The Second Circuit, home to the epicenter of the fashion industry in the United States according to many, issued a decision Wednesday with the potential to knock the socks off the industry. Reversing a district court’s decision that engendered much critical comment for its categoric denial of trademark protection in single-color marks in the fashion context, the appellate Court’s decision held that such a per se rule was contrary to Supreme Court precedent, and that in fact red could be monopolized in this case.
At issue are the red lacquered soles found on the shoes of designer Christian Louboutin. Louboutin’s shoes have been characterized by a brightly-colored, red outsole since their introduction in 1992.
In 2008, Louboutin obtained a Federal trademark registration claiming “a lacquered red sole on footwear.” Then in 2011, Louboutin learned that Yves Saint Laurent (“YSL”), another high end women’s shoe designer, was marketing a line of monochromatic shoes in which the entirety of the shoe - insole, heel, upper, and sole - featured the same color. One pair in the line was red.
Click here to view the trademark.
Seeing red, Louboutin sued, and sought a preliminary injunction.
In denying the preliminary injunction, the district court adopted a per se rule of “functionality” for single-color marks in the fashion industry. Essentially, the court found that color is a “unique” feature to the fashion industry, and that permitting trademark protection for a single color on an item of apparel would significantly hinder competition; removing that color from the palette of everyone else was thus beyond the scope of trademark protection.

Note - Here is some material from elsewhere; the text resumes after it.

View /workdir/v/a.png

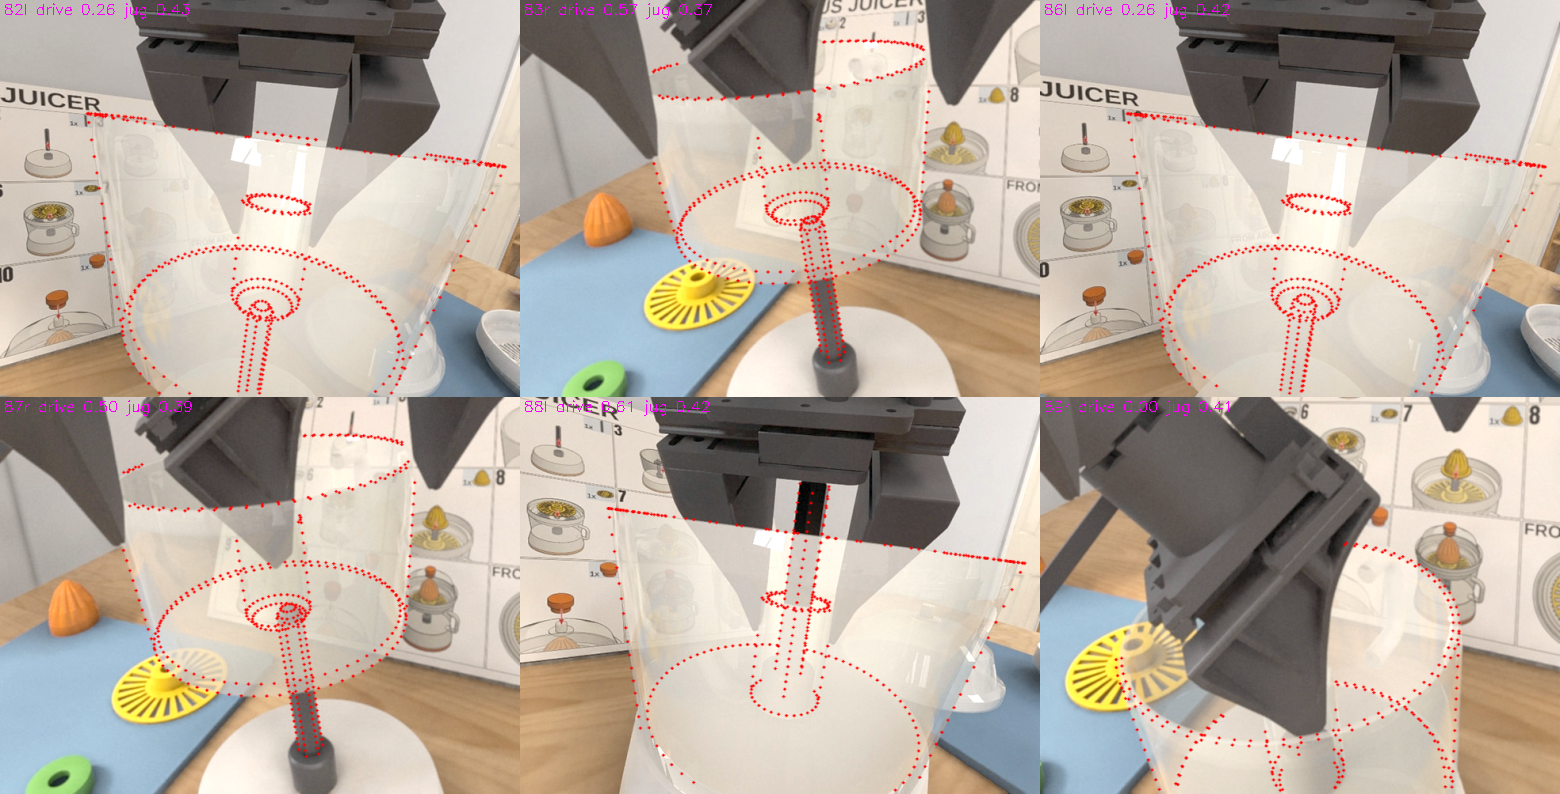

The Second Circuit reversed the broad sweeping per se rule, finding it contrary to Supreme Court precedent that requires an individualized, fact-based inquiry into the nature of a single-color trademark. The Second Circuit decision confirms that the aesthetic functionality defense is alive in that Circuit (to be contrasted with other Circuits, such as the Ninth Circuit’s inconsistent approach and the Fifth Circuit’s outright rejection). “Aesthetic functionality” is a very strange and counter-intuitive doctrine: in essence it asks are people buying the product because they like the “look” of the trademark feature, or because of the trademark (e.g., indicating a source of origin or sponsorship)? As the Second Circuit acknowledged, “how can the purely aesthetic be deemed functional, one might ask?”
Well, it can if recognizing color as a mark “would put competitors at a significant non-reputation-based disadvantage.” Who could ask for a clearer standard than that (certainly not the Supreme Court, from whence that nugget of jurisprudence has actually tumbled)? We are cautioned, however, “to avoid jumping to the conclusion that an aesthetic feature is functional merely because it denotes the product’s desirable source.” More helpful wisdom.
Interestingly though, after wandering around in the murk of aesthetic functionality, and contributing more to that murkiness, the Second Court just dives into the distinctiveness of the mark: that is, is there “secondary meaning” showing that the red sole really operates as a trademark at all? This was the easy part of the decision, because the district and appellate Courts held that using the red sole in an unusual way that contrasted the upper portion of the shoe caused the sole to “pop”, making it “instantly recognizable, to those in the know, as Louboutin’s handiwork.” The evidence was literally overwhelming that the “flash of the red sole” meant Louboutin.
The Second Circuit then did something very interesting. It divided the use of the mark into two separate situations: 1) when the sole contrasts with the upper portion of the shoe, and 2) when the sole and upper portion are the same color. The actual trademark registration, and Louboutin’s position on its mark, made no such differentiation. So the Second Circuit literally split the baby, saying the evidence failed to demonstrate a red sole in conjunction with a red upper had acquired secondary meaning, but that the red sole with a contrasting upper was protectable. Accordingly, the Court modified Louboutin’s trademark on the spot to use of a red sole in contrast with the upper portion of the shoe. Louboutin therefore has a valid trademark, which of course Yves Saint Laurent did not infringe (with its one-color red shoe).
The Second Circuit provides us with a decision yielding little to no more clarity on aesthetic functionality, but certainly will provide much litigation within the fashion industry, where branding of many designers is centered on a single color (think, Tiffany’s blue and Hermes orange). That shoe has not yet dropped, but it will.